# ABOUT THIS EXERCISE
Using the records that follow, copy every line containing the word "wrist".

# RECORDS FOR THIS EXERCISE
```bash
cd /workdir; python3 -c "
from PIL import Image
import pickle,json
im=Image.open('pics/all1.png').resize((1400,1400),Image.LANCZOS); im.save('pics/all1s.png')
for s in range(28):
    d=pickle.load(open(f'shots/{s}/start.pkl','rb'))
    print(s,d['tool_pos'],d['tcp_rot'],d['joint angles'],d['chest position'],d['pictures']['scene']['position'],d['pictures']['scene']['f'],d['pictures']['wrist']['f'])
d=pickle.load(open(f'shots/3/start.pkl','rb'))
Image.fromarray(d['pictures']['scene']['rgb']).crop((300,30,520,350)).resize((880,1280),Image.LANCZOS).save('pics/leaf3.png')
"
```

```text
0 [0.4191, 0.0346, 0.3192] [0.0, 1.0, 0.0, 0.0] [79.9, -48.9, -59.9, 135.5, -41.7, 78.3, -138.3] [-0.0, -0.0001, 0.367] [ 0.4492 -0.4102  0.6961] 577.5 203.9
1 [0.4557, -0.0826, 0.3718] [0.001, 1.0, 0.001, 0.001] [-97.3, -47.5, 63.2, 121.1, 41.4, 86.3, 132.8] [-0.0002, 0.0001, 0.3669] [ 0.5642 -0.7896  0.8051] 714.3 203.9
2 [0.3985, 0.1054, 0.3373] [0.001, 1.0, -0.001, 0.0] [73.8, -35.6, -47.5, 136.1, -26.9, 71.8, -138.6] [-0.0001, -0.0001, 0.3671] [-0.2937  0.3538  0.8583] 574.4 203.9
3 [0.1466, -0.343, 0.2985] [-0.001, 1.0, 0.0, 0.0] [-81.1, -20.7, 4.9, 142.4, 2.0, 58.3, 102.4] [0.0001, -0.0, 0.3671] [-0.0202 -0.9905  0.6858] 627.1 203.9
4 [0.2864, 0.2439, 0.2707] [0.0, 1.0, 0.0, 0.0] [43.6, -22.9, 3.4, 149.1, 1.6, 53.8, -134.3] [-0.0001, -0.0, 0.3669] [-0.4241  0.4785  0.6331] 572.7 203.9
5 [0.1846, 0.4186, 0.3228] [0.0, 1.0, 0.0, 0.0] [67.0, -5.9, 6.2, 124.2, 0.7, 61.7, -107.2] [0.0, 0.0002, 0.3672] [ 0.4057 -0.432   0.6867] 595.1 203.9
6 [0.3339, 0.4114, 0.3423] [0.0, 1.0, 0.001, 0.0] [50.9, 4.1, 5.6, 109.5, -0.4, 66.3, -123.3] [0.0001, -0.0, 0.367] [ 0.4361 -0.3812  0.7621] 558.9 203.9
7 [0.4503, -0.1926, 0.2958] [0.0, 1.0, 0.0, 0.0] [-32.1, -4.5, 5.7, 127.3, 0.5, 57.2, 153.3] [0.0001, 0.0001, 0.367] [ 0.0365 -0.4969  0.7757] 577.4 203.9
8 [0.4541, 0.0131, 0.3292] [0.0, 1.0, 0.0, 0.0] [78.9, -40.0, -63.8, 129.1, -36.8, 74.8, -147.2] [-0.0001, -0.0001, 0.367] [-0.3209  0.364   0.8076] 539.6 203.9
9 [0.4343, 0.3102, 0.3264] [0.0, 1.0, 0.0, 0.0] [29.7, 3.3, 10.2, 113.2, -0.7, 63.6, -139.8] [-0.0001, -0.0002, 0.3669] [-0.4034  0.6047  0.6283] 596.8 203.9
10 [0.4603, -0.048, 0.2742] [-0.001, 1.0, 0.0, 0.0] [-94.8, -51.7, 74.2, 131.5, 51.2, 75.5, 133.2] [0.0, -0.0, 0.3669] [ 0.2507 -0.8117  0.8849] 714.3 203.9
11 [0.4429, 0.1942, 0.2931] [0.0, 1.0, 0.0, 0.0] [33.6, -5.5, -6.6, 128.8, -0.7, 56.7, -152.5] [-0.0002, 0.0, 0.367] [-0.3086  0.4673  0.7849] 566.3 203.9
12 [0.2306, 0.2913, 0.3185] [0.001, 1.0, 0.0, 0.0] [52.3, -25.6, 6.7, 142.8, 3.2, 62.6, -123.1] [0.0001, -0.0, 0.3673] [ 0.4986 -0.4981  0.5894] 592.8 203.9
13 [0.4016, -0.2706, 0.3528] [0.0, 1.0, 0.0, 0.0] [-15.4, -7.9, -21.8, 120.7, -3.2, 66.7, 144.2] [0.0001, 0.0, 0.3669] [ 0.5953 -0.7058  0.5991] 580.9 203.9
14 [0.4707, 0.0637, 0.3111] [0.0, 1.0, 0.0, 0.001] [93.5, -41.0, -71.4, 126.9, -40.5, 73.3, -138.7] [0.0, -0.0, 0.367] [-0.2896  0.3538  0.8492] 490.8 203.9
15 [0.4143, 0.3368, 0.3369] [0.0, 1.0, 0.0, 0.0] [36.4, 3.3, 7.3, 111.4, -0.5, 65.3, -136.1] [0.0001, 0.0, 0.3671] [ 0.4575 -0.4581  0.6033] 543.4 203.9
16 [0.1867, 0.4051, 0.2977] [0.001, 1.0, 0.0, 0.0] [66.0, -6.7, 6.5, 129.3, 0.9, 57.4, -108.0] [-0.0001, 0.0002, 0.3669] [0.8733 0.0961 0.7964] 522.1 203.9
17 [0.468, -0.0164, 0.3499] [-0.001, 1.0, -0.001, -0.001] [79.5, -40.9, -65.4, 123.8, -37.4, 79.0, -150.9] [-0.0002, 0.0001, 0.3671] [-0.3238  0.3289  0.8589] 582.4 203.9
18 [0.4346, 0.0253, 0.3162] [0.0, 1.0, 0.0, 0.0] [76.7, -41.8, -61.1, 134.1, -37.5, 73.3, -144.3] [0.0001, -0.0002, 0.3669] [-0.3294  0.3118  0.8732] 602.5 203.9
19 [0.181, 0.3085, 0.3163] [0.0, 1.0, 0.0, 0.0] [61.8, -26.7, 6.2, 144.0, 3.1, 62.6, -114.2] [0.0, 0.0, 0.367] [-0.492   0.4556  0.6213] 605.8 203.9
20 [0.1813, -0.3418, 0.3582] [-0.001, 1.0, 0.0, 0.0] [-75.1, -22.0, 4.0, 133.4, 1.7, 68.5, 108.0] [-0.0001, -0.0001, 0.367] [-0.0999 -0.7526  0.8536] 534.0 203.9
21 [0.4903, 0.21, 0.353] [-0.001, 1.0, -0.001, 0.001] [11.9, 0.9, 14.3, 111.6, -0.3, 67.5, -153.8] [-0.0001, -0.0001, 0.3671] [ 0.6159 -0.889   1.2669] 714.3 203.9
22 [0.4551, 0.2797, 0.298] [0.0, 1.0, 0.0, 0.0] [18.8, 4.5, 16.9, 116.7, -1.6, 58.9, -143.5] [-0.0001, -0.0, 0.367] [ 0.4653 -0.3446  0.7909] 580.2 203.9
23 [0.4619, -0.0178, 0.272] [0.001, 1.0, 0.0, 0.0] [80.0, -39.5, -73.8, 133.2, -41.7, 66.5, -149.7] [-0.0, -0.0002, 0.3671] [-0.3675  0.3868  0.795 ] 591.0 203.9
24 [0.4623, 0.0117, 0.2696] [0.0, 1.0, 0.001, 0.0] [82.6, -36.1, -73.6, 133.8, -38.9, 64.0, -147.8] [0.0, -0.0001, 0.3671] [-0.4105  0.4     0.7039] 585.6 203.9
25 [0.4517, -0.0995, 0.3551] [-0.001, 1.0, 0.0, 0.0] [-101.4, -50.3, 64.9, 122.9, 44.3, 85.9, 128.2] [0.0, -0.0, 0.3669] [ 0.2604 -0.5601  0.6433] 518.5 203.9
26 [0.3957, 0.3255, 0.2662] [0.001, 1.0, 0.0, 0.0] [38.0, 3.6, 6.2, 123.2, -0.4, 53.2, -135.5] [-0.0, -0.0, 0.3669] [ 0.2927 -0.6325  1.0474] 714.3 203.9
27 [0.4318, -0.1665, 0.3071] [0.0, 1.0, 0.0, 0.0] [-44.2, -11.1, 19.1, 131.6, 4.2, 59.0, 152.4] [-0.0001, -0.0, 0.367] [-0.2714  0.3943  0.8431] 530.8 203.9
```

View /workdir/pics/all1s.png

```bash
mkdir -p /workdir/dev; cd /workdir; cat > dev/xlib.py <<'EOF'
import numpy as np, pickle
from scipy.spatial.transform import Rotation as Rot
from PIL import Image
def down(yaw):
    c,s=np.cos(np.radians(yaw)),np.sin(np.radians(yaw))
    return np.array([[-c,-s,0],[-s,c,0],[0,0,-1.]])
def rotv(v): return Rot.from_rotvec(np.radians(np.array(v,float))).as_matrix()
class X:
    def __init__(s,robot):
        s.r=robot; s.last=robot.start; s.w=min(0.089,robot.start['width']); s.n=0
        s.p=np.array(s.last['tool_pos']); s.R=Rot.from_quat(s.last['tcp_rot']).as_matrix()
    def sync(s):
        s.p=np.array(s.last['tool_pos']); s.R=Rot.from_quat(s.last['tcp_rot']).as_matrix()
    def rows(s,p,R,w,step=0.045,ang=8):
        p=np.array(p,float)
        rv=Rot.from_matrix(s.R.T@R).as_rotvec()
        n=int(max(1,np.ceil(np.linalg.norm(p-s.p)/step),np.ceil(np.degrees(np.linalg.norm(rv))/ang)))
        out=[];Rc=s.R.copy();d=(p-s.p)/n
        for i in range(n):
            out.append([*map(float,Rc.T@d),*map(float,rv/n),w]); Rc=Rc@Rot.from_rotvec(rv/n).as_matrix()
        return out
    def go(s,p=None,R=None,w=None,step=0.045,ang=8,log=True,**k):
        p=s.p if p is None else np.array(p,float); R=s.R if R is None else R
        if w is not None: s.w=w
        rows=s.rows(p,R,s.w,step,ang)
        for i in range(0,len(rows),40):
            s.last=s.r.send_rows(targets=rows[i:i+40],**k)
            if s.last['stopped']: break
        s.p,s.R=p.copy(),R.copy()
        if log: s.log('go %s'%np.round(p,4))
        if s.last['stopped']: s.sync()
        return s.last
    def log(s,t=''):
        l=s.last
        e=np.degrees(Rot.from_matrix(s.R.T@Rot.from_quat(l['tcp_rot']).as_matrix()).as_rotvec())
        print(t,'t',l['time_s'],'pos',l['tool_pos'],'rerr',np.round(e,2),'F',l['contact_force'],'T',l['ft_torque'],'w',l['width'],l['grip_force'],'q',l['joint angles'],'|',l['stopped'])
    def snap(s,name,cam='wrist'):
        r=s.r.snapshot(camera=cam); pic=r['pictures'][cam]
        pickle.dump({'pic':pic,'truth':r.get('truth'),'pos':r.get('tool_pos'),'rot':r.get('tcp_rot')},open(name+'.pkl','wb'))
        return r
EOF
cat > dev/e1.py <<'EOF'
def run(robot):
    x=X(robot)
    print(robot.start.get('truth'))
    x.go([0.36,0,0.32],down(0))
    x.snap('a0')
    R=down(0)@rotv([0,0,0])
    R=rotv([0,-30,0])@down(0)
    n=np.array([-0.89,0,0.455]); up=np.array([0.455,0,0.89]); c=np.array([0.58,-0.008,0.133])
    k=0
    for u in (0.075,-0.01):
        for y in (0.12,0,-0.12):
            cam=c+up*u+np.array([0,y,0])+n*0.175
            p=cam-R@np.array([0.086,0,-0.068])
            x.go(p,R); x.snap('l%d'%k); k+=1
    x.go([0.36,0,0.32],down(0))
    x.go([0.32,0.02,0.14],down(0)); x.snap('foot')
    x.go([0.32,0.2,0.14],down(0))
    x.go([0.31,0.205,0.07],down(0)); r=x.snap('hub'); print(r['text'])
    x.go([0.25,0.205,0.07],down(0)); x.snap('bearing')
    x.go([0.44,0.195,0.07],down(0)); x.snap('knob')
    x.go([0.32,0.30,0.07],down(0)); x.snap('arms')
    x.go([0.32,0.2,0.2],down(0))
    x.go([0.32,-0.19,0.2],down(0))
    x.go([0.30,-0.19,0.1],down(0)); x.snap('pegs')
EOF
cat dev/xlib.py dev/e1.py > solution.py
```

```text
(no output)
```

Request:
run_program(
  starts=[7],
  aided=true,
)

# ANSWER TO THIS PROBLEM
    print(s,d['tool_pos'],d['tcp_rot'],d['joint angles'],d['chest position'],d['pictures']['scene']['position'],d['pictures']['scene']['f'],d['pictures']['wrist']['f'])
    def snap(s,name,cam='wrist'):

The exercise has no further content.